Она резко повернулась, уперла руки по обе стороны подушки, как будто бы нависая аркой над братом, и пропищала детским голоском:

— Меня зовут Сигрид Якобсен, я твоя сестричка, дорогой Ханс!

— Тьфу ты, сядь нормально! — Ханс вздохнул и повторил: — Кто ты? Циничная фокусница? Или просто дурочка? Вариант со злодейкой я сразу выношу за скобки, надеюсь, что ты кто угодно, но не мерзавка. Так кто же ты? Фокусница, фантазерка, фиглярка? Или просто идиотка? Полоумная сестра нормального брата, неудачная дочь превосходного отца? Ну?

— Я женщина двадцати восьми лет, — отозвалась Сигрид.

— Маловато как-то для личности.

— Самый раз. Я уже давно самостоятельный человек. Имею полное право строить свою жизнь так, как мне хочется, а не так, как требует мама, папа и умный братик.

— Да господи же ты боже мой! — воскликнул Ханс. — Да никто от тебя ничего не требует. Никто не хочет, чтоб ты непременно вышла замуж за графа или наследника миллионного состояния. Никто не хочет, чтобы ты окончила университет и сделала какую-нибудь современную женскую карьеру. Да бог с тобой, сестричка моя любимая. От тебя не требуют, а просят, умоляют только об одном: не мучай свою семью.

— Опять двадцать пять, — вздохнула Сигрид. — Чем же я вас мучаю?

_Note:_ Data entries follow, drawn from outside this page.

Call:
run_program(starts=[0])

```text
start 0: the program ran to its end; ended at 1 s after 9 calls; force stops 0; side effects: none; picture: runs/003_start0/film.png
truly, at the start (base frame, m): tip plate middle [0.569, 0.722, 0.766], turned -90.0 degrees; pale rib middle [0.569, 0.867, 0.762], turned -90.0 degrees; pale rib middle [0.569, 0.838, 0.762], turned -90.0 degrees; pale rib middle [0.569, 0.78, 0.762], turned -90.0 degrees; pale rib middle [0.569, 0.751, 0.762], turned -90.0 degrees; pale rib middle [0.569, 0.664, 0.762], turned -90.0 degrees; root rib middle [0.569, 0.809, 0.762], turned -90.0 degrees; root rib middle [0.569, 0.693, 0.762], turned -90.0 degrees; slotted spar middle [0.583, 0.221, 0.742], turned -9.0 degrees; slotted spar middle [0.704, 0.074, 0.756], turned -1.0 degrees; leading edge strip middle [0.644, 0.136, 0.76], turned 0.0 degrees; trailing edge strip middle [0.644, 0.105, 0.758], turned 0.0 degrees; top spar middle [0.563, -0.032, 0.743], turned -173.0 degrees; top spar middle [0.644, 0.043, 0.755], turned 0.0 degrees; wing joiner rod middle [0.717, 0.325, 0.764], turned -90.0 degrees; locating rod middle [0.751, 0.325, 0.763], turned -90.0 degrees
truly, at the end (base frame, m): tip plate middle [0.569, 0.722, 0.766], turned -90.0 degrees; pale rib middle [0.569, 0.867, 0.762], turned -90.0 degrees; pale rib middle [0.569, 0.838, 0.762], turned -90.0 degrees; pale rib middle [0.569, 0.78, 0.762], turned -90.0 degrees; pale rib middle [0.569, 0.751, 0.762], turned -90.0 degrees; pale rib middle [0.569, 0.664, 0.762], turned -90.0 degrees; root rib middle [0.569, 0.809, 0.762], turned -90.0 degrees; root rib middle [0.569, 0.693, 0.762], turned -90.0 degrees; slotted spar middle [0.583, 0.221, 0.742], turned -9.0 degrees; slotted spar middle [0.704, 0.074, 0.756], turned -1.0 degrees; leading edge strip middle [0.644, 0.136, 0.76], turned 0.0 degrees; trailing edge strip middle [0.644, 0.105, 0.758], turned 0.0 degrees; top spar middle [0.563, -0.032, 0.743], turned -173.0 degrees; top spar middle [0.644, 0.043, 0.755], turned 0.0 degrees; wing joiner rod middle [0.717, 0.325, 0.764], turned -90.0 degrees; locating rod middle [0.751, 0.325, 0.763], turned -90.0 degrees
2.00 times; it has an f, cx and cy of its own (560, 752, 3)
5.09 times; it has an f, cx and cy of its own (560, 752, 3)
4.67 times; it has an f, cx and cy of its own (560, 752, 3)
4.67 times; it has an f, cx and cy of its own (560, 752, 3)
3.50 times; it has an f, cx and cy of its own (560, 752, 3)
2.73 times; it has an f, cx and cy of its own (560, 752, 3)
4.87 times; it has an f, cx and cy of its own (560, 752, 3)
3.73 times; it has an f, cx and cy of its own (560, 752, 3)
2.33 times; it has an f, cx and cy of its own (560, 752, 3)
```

— Нет, это я должен сказать «опять двадцать пять»! А то ты сама не понимаешь. Есть огромное поле, огромный, я бы сказал, лес нормальной жизни. Можно быть березой или ольхой, можно дубом или ясенем. Можно быть ромашкой, мятликом, клевером. Все люди разные, дорогая Сигрид, но при этом все они как-то умудряются быть нормальными. Понимаешь, Сигрид, существует одна ужасная человеческая ошибка. Боюсь, что и ты ее сделала. Есть такие несчастные люди, то ли у них что-то не задалось в жизни, то ли их в детстве кто-то обидел, чего-то недодал, оскорбил, унизил, не знаю, это тебе мама лучше расскажет. Она у нас крупнейший психолог.

— Современности? — насмешливо пискнула Сигрид.

— Нашей семьи, — спокойно ответил Ханс, дав себе слово все же довести разговор до конца и не злиться на шпильки и занозы. — Крупнейший психолог нашей маленькой команды в составе четырех человек. Так вот, сестричка, эти несчастные люди почему-то считают, что жить нормально — это скучно и неинтересно. А вот нюхать кокаин, шляться по студиям разных непризнанных гениев, путешествовать в Америку в третьем классе, для того чтобы там быстренько переспать с каким-то идиотом и снова третьим классом бежать в Европу… Они думают, что вот это, мол, самое оно. На самом деле все совершенно не так. Дай мне руку.

Она протянула руку, положила ему на живот. Он стал поглаживать ее пальцы.

— Деточка, милая, сестричка моя дорогая, я очень тебя люблю. Сними с носа эти кривые очки, посмотри на мир во все глаза.